Artificial rain: miracle cure or sorcerer’s trick?

Translated Sunday 6 September 2015, by Adrian Jordan

Currently, we reopen the debate on cloud seeding to induce rain, a return to a practice of questionable efficacy and with consequences unknown to a divided scientific community.

In the United Arab Emirates, among the world’s most arid countries, any method is a good method for making it rain. On average 78mm of rain falls each year... compared to 1220mm in Great Britain, according to World Bank data. Surely more effective than a rain-dance – although the question is debatable – for a short while the country has been experimenting with a new method: dispersing salt (sodium chloride) crystals in the clouds, with the aim of augmenting condensation and inducing liquefaction. In fact the objective is to find an alternative to the very expensive sea water desalination plants. The Emirates produces14 percent of the world’s desalinated water, making the country the second largest producer of fresh water after its neighbour Saudi Arabia. “Four days of heavy rain in Abu Dhabi produced the equivalent of nine years’ production of a desalination plant”, enthused Omar Al Yazeedi, head of research at the United Arab Emirates National Centre of Meteorology and Seismology. According to the institute, production of 100 million cubic metres of fresh water through cloud seeding costs 7 million euros per year, as against 53 million through a desalination plant.
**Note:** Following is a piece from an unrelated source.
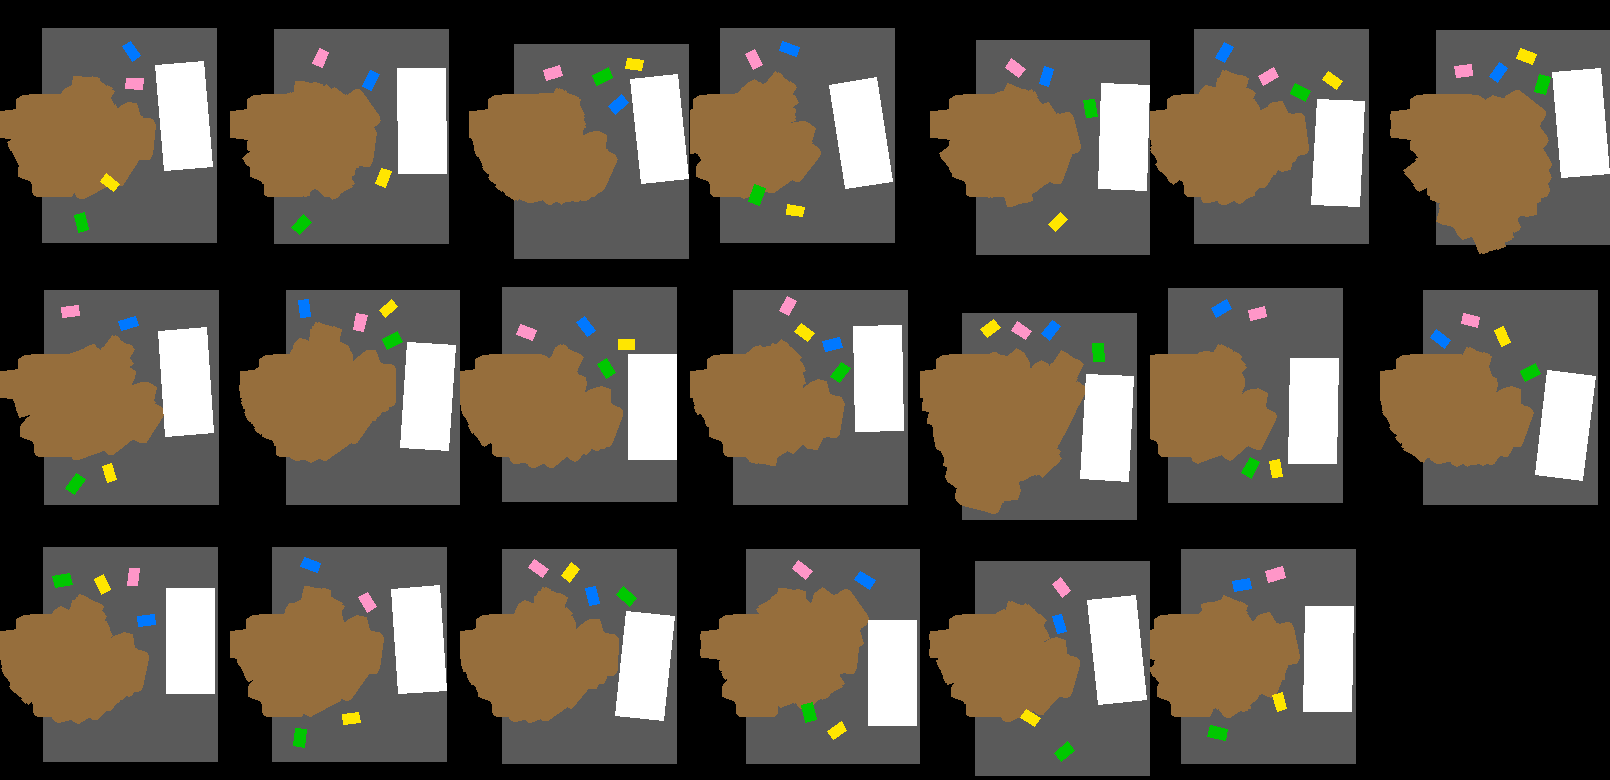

Cheaper, more efficient: the information should always be carefully examined, this type of study often being commissioned by governments which are both referee and player.

A method always used by many countries…

It is not the United Arab Emirates’ first attempt. During the summer of 2010, a government project caused 50 rainfalls around Abu Dhabi. The technology used at the time was very different: it constituted metal umbrellas 10m in diameter, designed to electrically charge the atmosphere. The negative ions produced discharged into the air, aggregating dust, which provides an ideal base for the naturally occurring water vapour to condense upon. This mechanism was deployed 74 times over 112 days, when humidity was over 30 percent. Other procedures exist. Amongst them, evidently, the famous cloud seeding, whether this be with silver iodide or sodium chloride. Used for the first time in the United States in 1946, in an effort to fight the drought which struck the New York area, this method has always been used by many countries... among them France. The latter is actually subject to this kind of experiment, lead by certain farming communities and sometimes chaperoned by local authorities on a different scale. The procedure not only has the aim of combating drought, but equally, in a storm, reduces the risk of hail, sometimes devastating for crops.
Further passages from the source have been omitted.